Gene boosts yield, sweetness in tomato hybrids
May 3, 2010 By Fruit & Vegetable
Giving tomato breeders and ketchup fans something to cheer about, a
Cold Spring Harbor Laboratory (CSHL) scientist and his colleagues at
the Hebrew University in Israel have identified a gene that pushes
hybrid tomato plants to spectacularly increase yield.
Giving tomato breeders and ketchup fans something to cheer about, a Cold Spring Harbor Laboratory (CSHL) scientist and his colleagues at the Hebrew University in Israel have identified a gene that pushes hybrid tomato plants to spectacularly increase yield.
The yield-boosting power of this gene, which controls when plants make flowers, works in different varieties of tomato, and crucially, across a range of environmental conditions.
The team made the discovery while hunting for genes that boost hybrid vigour, a breeding principle that spurred the production of blockbuster hybrid crops like corn and rice a century ago. Hybrid vigour, also known as heterosis, is the miraculous phenomenon by which intercrossing two varieties of plants produces more vigorous hybrid offspring with higher yields. First observed by Charles Darwin in 1876, heterosis was rediscovered by CSHL corn geneticist George Shull 30 years later, but how heterosis works has remained a mystery.
Studies suggested that harmful, vigour-killing gene mutations that accumulate naturally in every generation are exposed by inbreeding, but hidden by crossbreeding.
To find overdominant genes, the team developed a novel approach by turning to a vast tomato “mutant library” – a collection of 5,000 plants, each of which has a single mutation in a single gene that causes defects in various aspects of tomato growth, such as fruit size, leaf shape, etc. Selecting a diverse set of mutant plants, most of which produced low yield, the team crossed each mutant with its normal counterpart and searched for hybrids with improved yield.

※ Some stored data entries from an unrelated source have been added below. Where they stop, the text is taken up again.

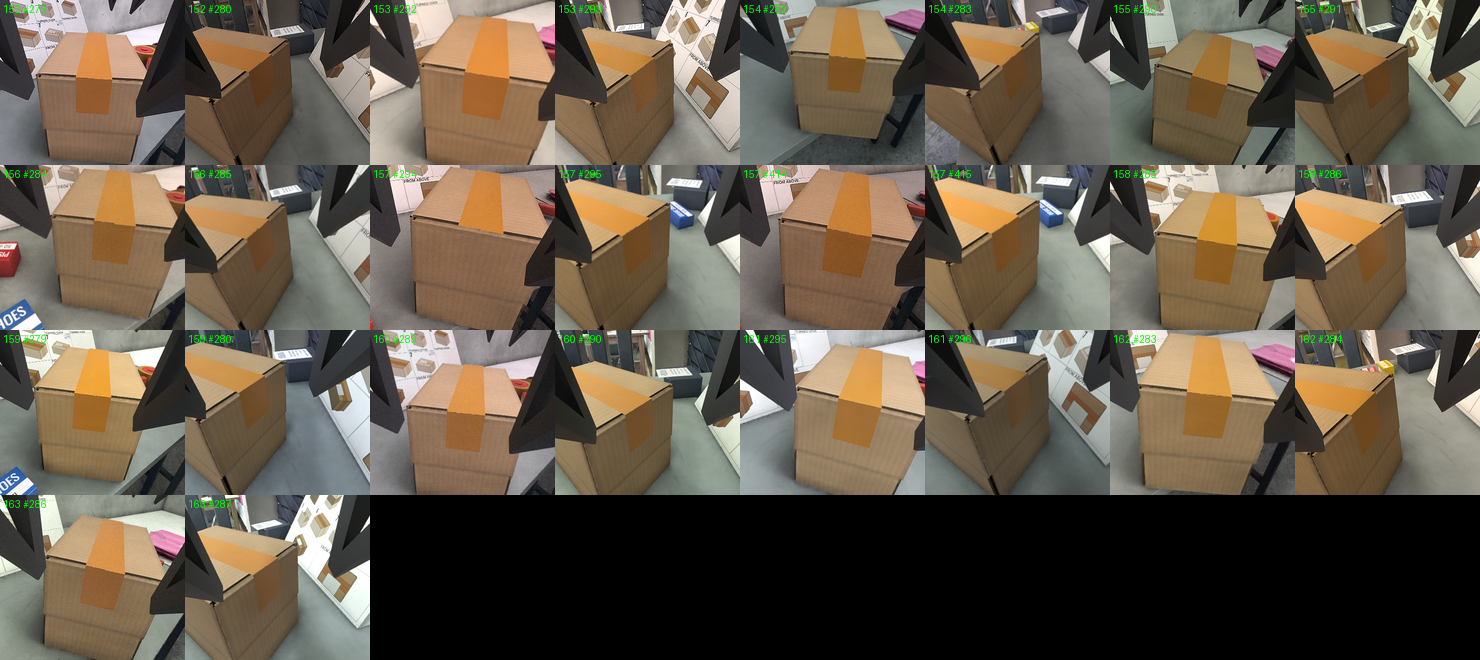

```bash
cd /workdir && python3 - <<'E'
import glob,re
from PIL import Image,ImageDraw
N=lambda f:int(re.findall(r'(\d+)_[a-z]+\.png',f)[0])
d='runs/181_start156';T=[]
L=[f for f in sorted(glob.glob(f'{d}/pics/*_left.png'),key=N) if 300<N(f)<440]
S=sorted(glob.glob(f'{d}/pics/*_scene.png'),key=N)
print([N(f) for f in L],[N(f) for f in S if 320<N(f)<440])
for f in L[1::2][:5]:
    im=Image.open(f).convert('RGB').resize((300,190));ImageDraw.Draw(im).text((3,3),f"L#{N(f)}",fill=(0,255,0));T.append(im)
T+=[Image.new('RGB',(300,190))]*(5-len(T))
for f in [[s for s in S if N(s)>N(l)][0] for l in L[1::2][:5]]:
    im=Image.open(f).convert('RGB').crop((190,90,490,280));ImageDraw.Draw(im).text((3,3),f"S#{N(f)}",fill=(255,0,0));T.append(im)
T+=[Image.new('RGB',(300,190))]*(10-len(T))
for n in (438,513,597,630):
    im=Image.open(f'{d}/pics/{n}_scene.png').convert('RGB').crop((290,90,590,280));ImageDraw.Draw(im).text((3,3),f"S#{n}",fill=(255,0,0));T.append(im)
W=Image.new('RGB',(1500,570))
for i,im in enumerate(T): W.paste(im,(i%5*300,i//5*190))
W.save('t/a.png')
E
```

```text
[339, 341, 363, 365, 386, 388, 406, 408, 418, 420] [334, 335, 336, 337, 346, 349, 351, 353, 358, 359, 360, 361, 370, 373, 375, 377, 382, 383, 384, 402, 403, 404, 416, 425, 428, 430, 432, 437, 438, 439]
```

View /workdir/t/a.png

Among several cases, the most dramatic example increased yield by 60 per cent. This hybrid, the team found, produced greater yields because there was one normal copy and one mutated copy of a single gene that produces a protein called florigen. This protein, touted as the breakthrough discovery of the year in 2005 in Science magazine, instructs plants when to stop making leaves and start making flowers, which in turn produce fruit.
In plants such as tomatoes, flowering (and therefore yield) is controlled by a delicate balance between the florigen protein, which promotes flowering, and another related protein, that delays flowering. A mutation in only one copy of the florigen gene causes the hybrid to produce more flowers in less time – the key to improved yield.
The scientists have observed the gene’s heterosis effect in different varieties of tomatoes and in plants grown in different climate and soil conditions, both in Israel and locally in New York at CSHL and the Cornell Horticultural Experiment Station at Riverhead, N.Y.
n addition to superior yield, the hybrids also display another important quality – taste. Tomato plants only produce a finite amount of sugar, which they distribute equally among their fruits. So higher yields usually result in each fruit having less sugar. But, remarkably, the florigen gene also boosted the sugar and sweetness of individual fruits.
The researchers are already planning to explore if genes related to florigen in other crops can cause heterosis and improve yield. The concept that a mutation in only one copy of a single gene can improve yield has broad implications for plant breeding.